Masalah Dengan Tokoh Idola

Jumat, 2 September 2011

Baca: Mazmur 139:1-14

Aku bersyukur kepada-Mu, oleh karena kejadianku dahsyat dan ajaib. —Mazmur 139:14

Ketika masih anak-anak, saya punya seorang tokoh idola, yaitu Pete Maravich, pemain bola basket yang andal dalam mengolah bola sekaligus mencetak skor.

Masalahnya, keinginan saya untuk menjadi seperti Pistol Pete membuat saya tidak puas dengan keadaan diri saya yang telah diciptakan Allah. Ketika menyadari bahwa saya tidak akan pernah bisa bermain seperti Pete, saya pun kecewa. Bahkan saya sempat keluar dari tim basket di kampus karena saya tak bisa menyamai standar yang Maravich miliki.

Anak-anak masih suka bersikap demikian. Mereka tumbuh dengan rasa tidak bahagia atas keadaan diri mereka yang telah diciptakan Allah karena mereka berusaha membandingkan diri mereka dengan tokoh idola mereka yang “sempurna”.

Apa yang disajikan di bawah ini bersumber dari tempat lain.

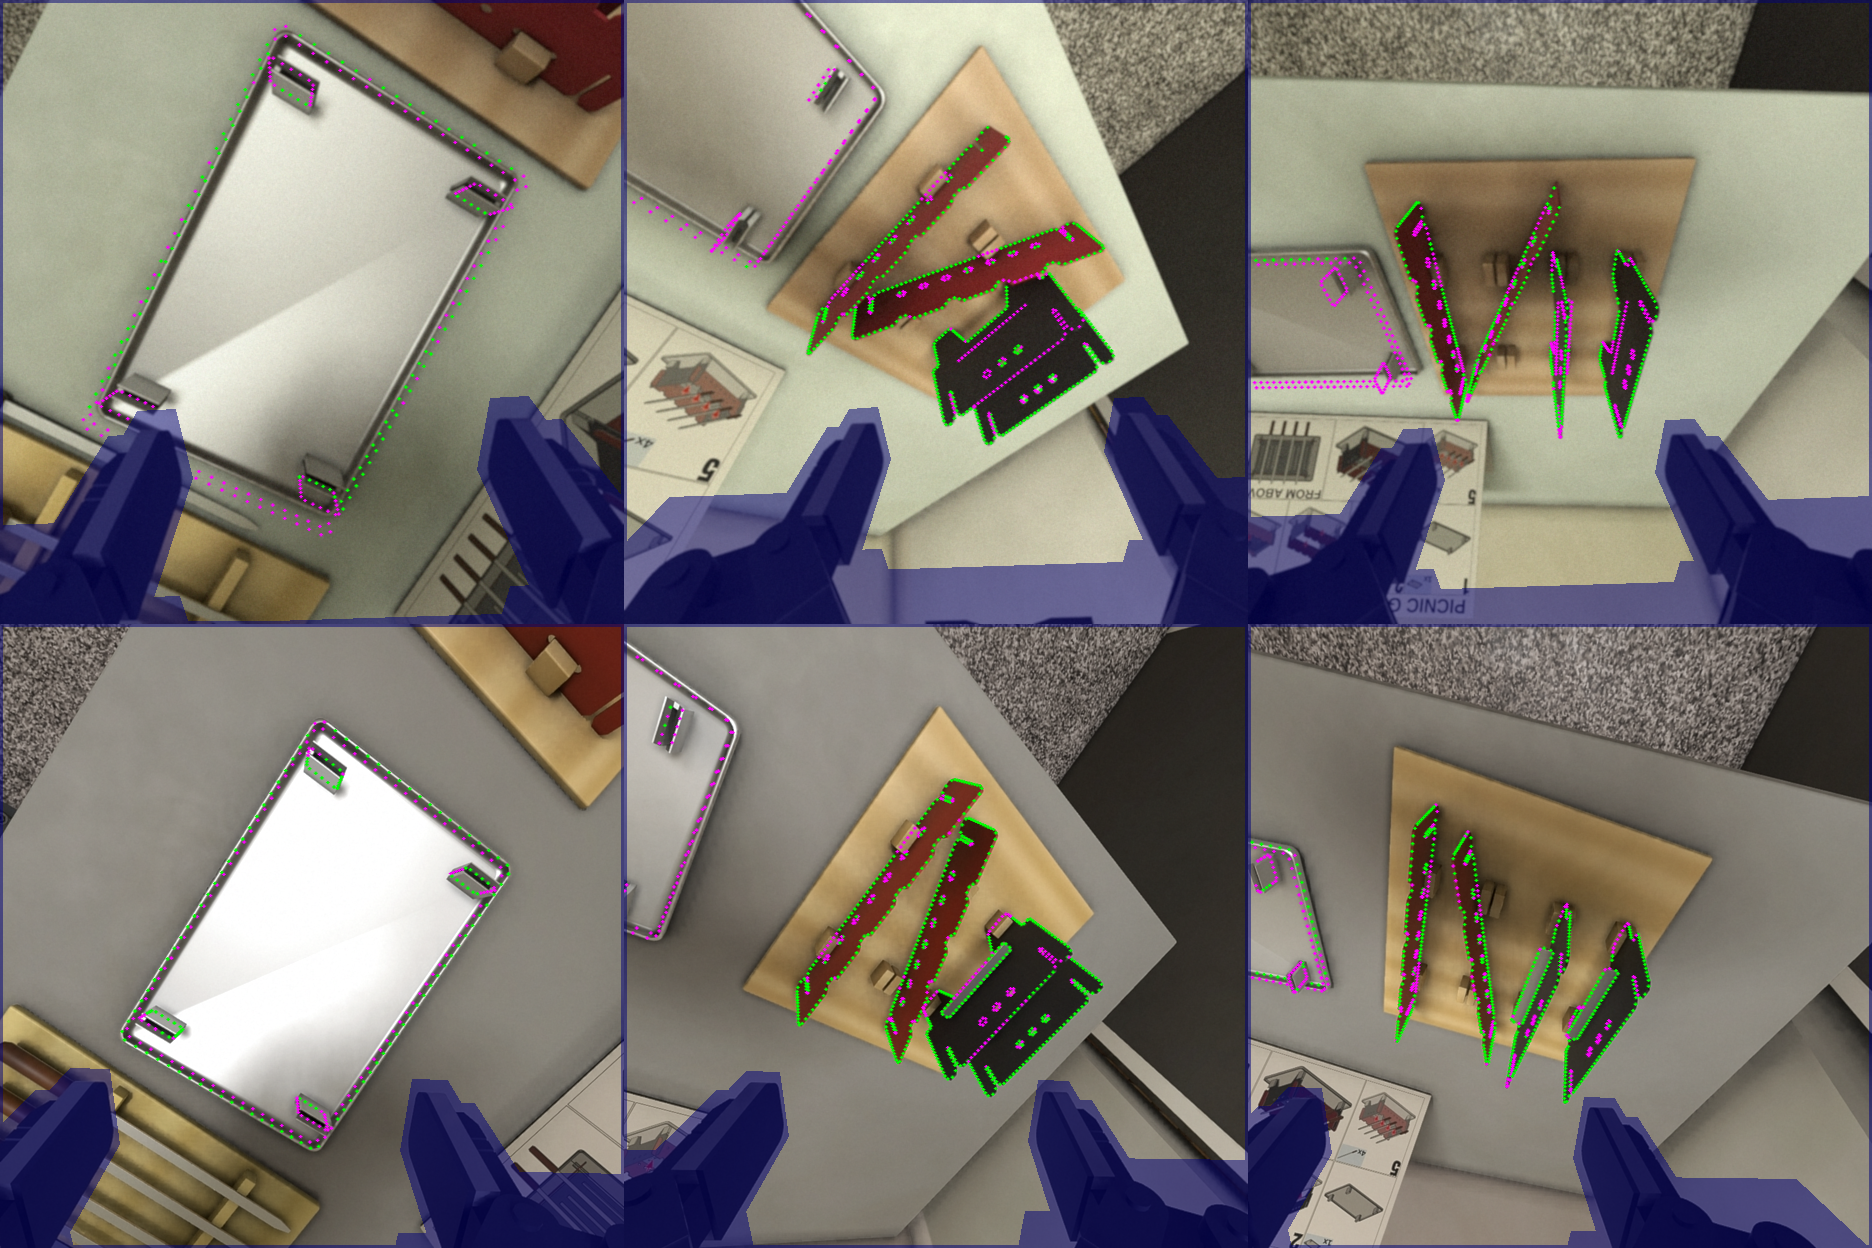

Jonny Diaz, seorang penyanyi Kristen, menyadari hal ini dan menulis sebuah lagu berjudul More Beautiful You (Dirimu yang Lebih Indah). Lagunya diawali begini: “Gadis muda usia 14 tahun melihat dalam majalah; berkata ia ingin tampil seperti itu.” Ada gadis-gadis remaja yang berharap mereka bisa seperti seorang bintang Disney atau idola lainnya, seperti saya yang ingin menjadi seperti Maravich. Diaz menyanyikan, “Tak mungkin ada dirimu yang lebih indah; jangan percaya dusta . . . ; kau diciptakan untuk penuhi tujuan yang hanya kau sendiri bisa lakukan.” Diaz menegaskan apa yang dikatakan oleh seorang penyair lainnya yang menulis di bawah inspirasi dari Allah ribuan tahun yang lalu: “Oleh karena kejadian [kita] dahsyat dan ajaib” (Mzm. 139:14).

Allah menciptakan kita sesuai dengan kehendak-Nya bagi kita. Percayalah. Tak akan ada diri Anda yang lebih indah. —JDB

Tuhan, kami adalah milik-Mu, Engkaulah Allah kami;
Kami telah diciptakan dengan begitu ajaib;
Dalam setiap dan seluruh bagian tubuh kami
Engkau perlihatkan kasih, hikmat, dan kuasa-Mu. —NN.

Kita adalah karya indah yang dirancang oleh Allah.

Temukan Kitab-Nya

Kamis, 1 September 2011

Baca: 2 Raja-Raja 22:8–23:3

Telah kutemukan kitab Taurat itu di rumah Tuhan. —2 Raja-Raja 22:8

Di suatu hari Minggu di gereja yang saya gembalakan, saya mengundang tiga anak untuk mencari gulungan-gulungan kertas bertuliskan ayat Alkitab yang telah saya sembunyikan di ruang ibadah kami. Saya memberitahu mereka bahwa jika mereka menemukannya dan membaca ayat yang tertulis di dalamnya dengan suara keras, saya akan memberi mereka sebuah hadiah. Mereka bersemangat sekali! Mereka berlarian, menggeser kursi, mencari di bawah tanaman dan di dalam tas (tentu seizin pemiliknya). Usaha pencarian mereka berlangsung seru dan menarik. Ketekunan anak-anak dalam mencari dan akhirnya menemukan gulungan kertas itu mendatangkan sukacita bagi mereka, peneguhan dari jemaat kami, dan keyakinan baru tentang pentingnya firman Allah.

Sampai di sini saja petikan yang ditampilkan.